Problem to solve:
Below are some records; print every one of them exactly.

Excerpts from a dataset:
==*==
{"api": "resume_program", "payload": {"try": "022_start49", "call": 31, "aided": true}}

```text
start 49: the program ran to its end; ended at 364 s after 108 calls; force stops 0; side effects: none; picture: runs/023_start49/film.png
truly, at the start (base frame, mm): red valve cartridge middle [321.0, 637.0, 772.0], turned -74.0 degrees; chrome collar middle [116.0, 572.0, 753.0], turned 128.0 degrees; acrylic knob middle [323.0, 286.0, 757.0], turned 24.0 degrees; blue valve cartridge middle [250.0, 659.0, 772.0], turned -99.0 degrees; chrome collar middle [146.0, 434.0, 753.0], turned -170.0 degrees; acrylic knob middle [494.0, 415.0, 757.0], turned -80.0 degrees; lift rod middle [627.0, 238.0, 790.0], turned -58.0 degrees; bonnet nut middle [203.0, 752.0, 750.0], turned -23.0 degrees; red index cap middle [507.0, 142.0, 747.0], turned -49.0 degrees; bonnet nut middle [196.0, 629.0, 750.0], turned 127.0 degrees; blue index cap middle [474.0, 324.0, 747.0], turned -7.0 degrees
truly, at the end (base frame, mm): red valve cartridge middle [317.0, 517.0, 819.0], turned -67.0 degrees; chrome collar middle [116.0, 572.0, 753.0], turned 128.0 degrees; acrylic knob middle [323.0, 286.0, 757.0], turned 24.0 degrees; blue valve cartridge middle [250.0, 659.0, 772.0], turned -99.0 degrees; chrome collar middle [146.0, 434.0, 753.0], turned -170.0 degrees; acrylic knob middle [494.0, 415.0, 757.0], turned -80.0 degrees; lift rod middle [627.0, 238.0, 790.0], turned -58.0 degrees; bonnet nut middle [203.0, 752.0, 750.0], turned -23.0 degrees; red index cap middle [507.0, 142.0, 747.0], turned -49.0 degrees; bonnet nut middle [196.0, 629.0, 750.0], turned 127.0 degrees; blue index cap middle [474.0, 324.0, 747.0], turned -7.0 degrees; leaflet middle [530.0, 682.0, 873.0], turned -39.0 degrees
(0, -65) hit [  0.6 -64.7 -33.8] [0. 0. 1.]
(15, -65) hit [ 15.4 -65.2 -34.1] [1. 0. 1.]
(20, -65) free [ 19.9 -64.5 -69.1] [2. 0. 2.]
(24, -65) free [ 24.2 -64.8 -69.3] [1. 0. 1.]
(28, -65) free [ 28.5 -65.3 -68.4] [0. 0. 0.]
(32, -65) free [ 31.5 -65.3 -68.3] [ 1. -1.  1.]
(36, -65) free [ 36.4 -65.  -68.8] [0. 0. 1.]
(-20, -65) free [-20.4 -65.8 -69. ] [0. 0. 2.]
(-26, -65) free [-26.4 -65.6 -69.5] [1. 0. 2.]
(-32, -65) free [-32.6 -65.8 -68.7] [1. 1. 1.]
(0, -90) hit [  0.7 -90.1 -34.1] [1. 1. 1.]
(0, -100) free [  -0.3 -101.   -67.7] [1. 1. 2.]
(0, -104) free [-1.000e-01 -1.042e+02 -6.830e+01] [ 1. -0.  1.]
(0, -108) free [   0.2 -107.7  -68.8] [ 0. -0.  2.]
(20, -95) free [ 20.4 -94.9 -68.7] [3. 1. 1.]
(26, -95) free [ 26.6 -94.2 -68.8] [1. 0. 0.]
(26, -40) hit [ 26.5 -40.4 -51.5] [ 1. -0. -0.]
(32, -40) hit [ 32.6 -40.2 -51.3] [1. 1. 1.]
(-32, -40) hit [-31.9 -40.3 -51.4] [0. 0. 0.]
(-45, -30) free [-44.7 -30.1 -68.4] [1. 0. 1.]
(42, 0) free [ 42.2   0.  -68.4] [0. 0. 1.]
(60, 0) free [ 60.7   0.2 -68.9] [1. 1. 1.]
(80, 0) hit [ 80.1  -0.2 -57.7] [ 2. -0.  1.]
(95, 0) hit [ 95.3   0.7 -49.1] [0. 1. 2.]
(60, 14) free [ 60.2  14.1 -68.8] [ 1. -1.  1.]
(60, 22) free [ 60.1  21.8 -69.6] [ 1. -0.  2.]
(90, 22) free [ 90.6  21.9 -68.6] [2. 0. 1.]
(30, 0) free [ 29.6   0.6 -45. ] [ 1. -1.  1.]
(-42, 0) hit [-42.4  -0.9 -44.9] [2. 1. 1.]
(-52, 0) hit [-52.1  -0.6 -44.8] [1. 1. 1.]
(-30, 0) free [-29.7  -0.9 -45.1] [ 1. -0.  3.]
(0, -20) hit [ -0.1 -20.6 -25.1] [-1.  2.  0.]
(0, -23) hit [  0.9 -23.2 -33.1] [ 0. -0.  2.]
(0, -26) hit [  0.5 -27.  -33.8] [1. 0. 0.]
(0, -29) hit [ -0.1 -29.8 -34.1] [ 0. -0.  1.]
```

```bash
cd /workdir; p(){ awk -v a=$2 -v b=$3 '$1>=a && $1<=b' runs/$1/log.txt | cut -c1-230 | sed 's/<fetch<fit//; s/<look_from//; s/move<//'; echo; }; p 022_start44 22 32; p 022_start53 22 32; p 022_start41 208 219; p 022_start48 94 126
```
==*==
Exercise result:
{"api": "resume_program", "payload": {"try": "022_start49", "call": 31, "aided": true}}

```text
start 49: the program ran to its end; ended at 364 s after 108 calls; force stops 0; side effects: none; picture: runs/023_start49/film.png
truly, at the start (base frame, mm): red valve cartridge middle [321.0, 637.0, 772.0], turned -74.0 degrees; chrome collar middle [116.0, 572.0, 753.0], turned 128.0 degrees; acrylic knob middle [323.0, 286.0, 757.0], turned 24.0 degrees; blue valve cartridge middle [250.0, 659.0, 772.0], turned -99.0 degrees; chrome collar middle [146.0, 434.0, 753.0], turned -170.0 degrees; acrylic knob middle [494.0, 415.0, 757.0], turned -80.0 degrees; lift rod middle [627.0, 238.0, 790.0], turned -58.0 degrees; bonnet nut middle [203.0, 752.0, 750.0], turned -23.0 degrees; red index cap middle [507.0, 142.0, 747.0], turned -49.0 degrees; bonnet nut middle [196.0, 629.0, 750.0], turned 127.0 degrees; blue index cap middle [474.0, 324.0, 747.0], turned -7.0 degrees
truly, at the end (base frame, mm): red valve cartridge middle [317.0, 517.0, 819.0], turned -67.0 degrees; chrome collar middle [116.0, 572.0, 753.0], turned 128.0 degrees; acrylic knob middle [323.0, 286.0, 757.0], turned 24.0 degrees; blue valve cartridge middle [250.0, 659.0, 772.0], turned -99.0 degrees; chrome collar middle [146.0, 434.0, 753.0], turned -170.0 degrees; acrylic knob middle [494.0, 415.0, 757.0], turned -80.0 degrees; lift rod middle [627.0, 238.0, 790.0], turned -58.0 degrees; bonnet nut middle [203.0, 752.0, 750.0], turned -23.0 degrees; red index cap middle [507.0, 142.0, 747.0], turned -49.0 degrees; bonnet nut middle [196.0, 629.0, 750.0], turned 127.0 degrees; blue index cap middle [474.0, 324.0, 747.0], turned -7.0 degrees; leaflet middle [530.0, 682.0, 873.0], turned -39.0 degrees
(0, -65) hit [  0.6 -64.7 -33.8] [0. 0. 1.]
(15, -65) hit [ 15.4 -65.2 -34.1] [1. 0. 1.]
(20, -65) free [ 19.9 -64.5 -69.1] [2. 0. 2.]
(24, -65) free [ 24.2 -64.8 -69.3] [1. 0. 1.]
(28, -65) free [ 28.5 -65.3 -68.4] [0. 0. 0.]
(32, -65) free [ 31.5 -65.3 -68.3] [ 1. -1.  1.]
(36, -65) free [ 36.4 -65.  -68.8] [0. 0. 1.]
(-20, -65) free [-20.4 -65.8 -69. ] [0. 0. 2.]
(-26, -65) free [-26.4 -65.6 -69.5] [1. 0. 2.]
(-32, -65) free [-32.6 -65.8 -68.7] [1. 1. 1.]
(0, -90) hit [  0.7 -90.1 -34.1] [1. 1. 1.]
(0, -100) free [  -0.3 -101.   -67.7] [1. 1. 2.]
(0, -104) free [-1.000e-01 -1.042e+02 -6.830e+01] [ 1. -0.  1.]
(0, -108) free [   0.2 -107.7  -68.8] [ 0. -0.  2.]
(20, -95) free [ 20.4 -94.9 -68.7] [3. 1. 1.]
(26, -95) free [ 26.6 -94.2 -68.8] [1. 0. 0.]
(26, -40) hit [ 26.5 -40.4 -51.5] [ 1. -0. -0.]
(32, -40) hit [ 32.6 -40.2 -51.3] [1. 1. 1.]
(-32, -40) hit [-31.9 -40.3 -51.4] [0. 0. 0.]
(-45, -30) free [-44.7 -30.1 -68.4] [1. 0. 1.]
(42, 0) free [ 42.2   0.  -68.4] [0. 0. 1.]
(60, 0) free [ 60.7   0.2 -68.9] [1. 1. 1.]
(80, 0) hit [ 80.1  -0.2 -57.7] [ 2. -0.  1.]
(95, 0) hit [ 95.3   0.7 -49.1] [0. 1. 2.]
(60, 14) free [ 60.2  14.1 -68.8] [ 1. -1.  1.]
(60, 22) free [ 60.1  21.8 -69.6] [ 1. -0.  2.]
(90, 22) free [ 90.6  21.9 -68.6] [2. 0. 1.]
(30, 0) free [ 29.6   0.6 -45. ] [ 1. -1.  1.]
(-42, 0) hit [-42.4  -0.9 -44.9] [2. 1. 1.]
(-52, 0) hit [-52.1  -0.6 -44.8] [1. 1. 1.]
(-30, 0) free [-29.7  -0.9 -45.1] [ 1. -0.  3.]
(0, -20) hit [ -0.1 -20.6 -25.1] [-1.  2.  0.]
(0, -23) hit [  0.9 -23.2 -33.1] [ 0. -0.  2.]
(0, -26) hit [  0.5 -27.  -33.8] [1. 0. 0.]
(0, -29) hit [ -0.1 -29.8 -34.1] [ 0. -0.  1.]
```

```bash
cd /workdir; p(){ awk -v a=$2 -v b=$3 '$1>=a && $1<=b' runs/$1/log.txt | cut -c1-230 | sed 's/<fetch<fit//; s/<look_from//; s/move<//'; echo; }; p 022_start44 22 32; p 022_start53 22 32; p 022_start41 208 219; p 022_start48 94 126
```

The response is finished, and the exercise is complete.